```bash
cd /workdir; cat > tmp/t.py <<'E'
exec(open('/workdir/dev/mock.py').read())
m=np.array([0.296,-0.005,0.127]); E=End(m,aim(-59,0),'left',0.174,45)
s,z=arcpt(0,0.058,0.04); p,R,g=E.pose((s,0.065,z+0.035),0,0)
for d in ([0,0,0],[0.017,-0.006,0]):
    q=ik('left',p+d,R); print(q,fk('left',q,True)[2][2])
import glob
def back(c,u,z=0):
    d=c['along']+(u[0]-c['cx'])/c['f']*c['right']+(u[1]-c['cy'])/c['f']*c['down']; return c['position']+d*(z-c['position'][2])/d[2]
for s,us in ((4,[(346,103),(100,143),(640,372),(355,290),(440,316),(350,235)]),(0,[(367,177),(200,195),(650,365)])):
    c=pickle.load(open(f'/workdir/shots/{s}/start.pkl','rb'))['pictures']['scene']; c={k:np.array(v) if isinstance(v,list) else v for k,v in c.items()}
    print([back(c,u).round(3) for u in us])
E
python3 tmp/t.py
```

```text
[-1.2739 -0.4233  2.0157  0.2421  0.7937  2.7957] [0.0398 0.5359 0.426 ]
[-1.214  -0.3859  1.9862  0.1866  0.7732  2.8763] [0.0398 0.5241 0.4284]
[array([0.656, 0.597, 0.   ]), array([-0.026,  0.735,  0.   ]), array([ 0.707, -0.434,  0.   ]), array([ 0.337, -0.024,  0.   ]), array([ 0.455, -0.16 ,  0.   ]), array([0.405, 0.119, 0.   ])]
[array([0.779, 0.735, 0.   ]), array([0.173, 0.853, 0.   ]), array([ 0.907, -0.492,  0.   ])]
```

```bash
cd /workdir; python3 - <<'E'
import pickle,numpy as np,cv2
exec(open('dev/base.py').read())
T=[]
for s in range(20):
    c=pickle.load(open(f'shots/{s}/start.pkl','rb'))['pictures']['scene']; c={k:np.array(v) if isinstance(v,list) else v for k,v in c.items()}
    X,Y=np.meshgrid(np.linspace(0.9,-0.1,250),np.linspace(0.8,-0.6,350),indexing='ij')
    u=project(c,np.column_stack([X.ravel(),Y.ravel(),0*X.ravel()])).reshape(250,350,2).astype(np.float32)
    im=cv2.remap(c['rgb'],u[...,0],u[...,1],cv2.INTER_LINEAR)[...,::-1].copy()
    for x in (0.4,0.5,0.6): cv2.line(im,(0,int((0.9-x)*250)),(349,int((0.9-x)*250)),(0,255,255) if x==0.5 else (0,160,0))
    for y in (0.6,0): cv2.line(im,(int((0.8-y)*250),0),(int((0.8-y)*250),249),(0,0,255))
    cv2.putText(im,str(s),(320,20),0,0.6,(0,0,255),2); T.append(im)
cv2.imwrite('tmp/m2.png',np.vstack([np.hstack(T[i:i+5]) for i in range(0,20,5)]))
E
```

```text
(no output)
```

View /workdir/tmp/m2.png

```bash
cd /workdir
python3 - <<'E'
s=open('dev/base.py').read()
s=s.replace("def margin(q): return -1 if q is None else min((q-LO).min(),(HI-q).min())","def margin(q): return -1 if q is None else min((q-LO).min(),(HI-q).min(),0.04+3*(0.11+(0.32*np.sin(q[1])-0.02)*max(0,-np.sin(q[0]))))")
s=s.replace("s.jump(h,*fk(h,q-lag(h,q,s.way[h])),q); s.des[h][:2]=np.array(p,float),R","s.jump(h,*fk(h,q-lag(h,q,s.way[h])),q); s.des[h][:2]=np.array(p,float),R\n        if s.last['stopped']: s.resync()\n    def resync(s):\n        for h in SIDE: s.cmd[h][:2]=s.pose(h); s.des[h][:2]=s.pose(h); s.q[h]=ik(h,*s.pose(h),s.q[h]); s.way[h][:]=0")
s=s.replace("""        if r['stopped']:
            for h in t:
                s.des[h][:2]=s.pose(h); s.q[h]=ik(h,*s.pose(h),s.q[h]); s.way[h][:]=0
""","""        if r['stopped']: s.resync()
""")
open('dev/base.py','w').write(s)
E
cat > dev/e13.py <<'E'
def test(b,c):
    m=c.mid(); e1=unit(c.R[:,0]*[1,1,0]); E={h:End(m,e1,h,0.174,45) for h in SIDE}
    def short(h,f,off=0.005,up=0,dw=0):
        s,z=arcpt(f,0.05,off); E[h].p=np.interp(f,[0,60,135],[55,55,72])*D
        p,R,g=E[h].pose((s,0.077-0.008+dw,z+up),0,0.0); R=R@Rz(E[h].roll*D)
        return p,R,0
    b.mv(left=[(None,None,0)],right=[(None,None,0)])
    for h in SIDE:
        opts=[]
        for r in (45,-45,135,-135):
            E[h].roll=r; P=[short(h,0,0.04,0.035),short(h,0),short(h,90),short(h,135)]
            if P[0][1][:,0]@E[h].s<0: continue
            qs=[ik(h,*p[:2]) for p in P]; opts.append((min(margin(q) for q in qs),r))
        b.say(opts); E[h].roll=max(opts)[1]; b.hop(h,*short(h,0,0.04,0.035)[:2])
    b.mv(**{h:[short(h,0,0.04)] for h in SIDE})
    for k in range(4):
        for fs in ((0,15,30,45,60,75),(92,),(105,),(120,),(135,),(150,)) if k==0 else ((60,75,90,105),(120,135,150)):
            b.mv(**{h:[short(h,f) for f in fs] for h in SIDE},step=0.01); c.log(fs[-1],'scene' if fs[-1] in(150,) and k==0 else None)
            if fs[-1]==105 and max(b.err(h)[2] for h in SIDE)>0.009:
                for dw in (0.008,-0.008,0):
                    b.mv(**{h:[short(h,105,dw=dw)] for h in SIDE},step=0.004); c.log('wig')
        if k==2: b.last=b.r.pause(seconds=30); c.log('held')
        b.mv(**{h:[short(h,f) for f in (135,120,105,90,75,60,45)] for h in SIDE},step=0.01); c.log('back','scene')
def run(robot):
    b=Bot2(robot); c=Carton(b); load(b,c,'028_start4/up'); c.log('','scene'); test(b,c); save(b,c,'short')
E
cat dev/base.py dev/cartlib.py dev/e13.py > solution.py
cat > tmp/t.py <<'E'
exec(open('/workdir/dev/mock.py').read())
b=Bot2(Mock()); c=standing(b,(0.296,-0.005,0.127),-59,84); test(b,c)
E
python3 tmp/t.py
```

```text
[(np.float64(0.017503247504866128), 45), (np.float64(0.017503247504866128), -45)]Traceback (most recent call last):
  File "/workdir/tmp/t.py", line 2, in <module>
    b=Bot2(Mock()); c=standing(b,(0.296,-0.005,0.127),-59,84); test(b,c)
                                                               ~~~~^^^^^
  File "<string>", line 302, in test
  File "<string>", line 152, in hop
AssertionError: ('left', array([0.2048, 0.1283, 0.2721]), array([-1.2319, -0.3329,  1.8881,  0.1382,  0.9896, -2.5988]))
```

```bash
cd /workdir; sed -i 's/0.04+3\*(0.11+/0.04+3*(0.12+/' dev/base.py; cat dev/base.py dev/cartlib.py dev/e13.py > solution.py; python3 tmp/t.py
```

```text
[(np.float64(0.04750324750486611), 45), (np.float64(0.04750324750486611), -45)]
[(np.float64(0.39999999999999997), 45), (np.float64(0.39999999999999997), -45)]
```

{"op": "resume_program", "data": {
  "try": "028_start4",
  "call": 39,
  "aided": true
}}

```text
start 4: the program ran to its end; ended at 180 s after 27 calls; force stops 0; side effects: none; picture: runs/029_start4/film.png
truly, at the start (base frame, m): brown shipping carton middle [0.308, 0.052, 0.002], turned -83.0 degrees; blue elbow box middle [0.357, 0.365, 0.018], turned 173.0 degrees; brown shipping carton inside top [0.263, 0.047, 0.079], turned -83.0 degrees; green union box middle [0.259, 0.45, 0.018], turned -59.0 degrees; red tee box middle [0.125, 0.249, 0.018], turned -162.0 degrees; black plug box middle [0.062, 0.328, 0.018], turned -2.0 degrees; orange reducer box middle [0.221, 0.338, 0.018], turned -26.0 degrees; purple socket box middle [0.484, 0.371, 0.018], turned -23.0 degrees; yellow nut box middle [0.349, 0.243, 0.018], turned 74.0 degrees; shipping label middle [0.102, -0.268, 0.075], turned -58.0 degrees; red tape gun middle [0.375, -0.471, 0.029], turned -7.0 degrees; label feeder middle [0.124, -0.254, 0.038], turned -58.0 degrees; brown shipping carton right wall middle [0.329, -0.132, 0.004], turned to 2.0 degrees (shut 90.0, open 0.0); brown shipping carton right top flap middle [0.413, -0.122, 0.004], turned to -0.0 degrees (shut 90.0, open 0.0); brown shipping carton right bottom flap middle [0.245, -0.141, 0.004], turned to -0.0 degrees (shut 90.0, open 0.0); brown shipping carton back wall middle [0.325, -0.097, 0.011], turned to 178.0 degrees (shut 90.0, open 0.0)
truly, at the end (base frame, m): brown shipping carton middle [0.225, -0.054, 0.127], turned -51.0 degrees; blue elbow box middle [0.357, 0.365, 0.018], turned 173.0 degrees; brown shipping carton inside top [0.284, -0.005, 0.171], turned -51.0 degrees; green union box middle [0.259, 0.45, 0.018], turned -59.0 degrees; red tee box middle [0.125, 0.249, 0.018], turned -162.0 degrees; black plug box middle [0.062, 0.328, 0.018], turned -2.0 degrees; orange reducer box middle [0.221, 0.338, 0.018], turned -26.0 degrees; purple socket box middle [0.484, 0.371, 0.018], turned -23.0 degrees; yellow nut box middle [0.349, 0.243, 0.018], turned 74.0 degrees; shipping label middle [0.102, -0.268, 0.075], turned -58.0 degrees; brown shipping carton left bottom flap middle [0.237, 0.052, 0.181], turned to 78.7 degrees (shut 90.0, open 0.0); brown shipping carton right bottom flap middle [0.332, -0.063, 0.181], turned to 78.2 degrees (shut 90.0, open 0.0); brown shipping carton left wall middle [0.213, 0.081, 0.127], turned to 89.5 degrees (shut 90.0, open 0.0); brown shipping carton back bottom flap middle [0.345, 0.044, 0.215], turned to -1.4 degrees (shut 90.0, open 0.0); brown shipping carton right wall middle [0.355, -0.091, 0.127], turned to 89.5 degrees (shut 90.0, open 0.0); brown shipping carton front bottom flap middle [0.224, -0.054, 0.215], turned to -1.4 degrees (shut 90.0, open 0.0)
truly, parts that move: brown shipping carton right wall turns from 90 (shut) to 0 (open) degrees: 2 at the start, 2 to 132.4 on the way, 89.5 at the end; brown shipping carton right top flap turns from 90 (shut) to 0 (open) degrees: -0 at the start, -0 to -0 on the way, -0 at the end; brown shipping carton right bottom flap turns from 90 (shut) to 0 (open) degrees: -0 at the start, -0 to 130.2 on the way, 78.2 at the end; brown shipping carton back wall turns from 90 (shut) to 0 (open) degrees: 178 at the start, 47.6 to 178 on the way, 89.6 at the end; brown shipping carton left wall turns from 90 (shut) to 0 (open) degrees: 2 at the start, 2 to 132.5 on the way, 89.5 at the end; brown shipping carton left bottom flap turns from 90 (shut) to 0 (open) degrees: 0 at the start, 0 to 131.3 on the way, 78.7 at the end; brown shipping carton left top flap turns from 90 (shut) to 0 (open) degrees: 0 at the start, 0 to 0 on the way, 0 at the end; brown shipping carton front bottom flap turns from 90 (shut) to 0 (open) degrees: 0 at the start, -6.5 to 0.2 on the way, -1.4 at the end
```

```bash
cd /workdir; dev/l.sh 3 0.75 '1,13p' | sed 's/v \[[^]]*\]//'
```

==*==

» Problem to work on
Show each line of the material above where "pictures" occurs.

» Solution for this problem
    c=pickle.load(open(f'/workdir/shots/{s}/start.pkl','rb'))['pictures']['scene']; c={k:np.array(v) if isinstance(v,list) else v for k,v in c.items()}
    c=pickle.load(open(f'shots/{s}/start.pkl','rb'))['pictures']['scene']; c={k:np.array(v) if isinstance(v,list) else v for k,v in c.items()}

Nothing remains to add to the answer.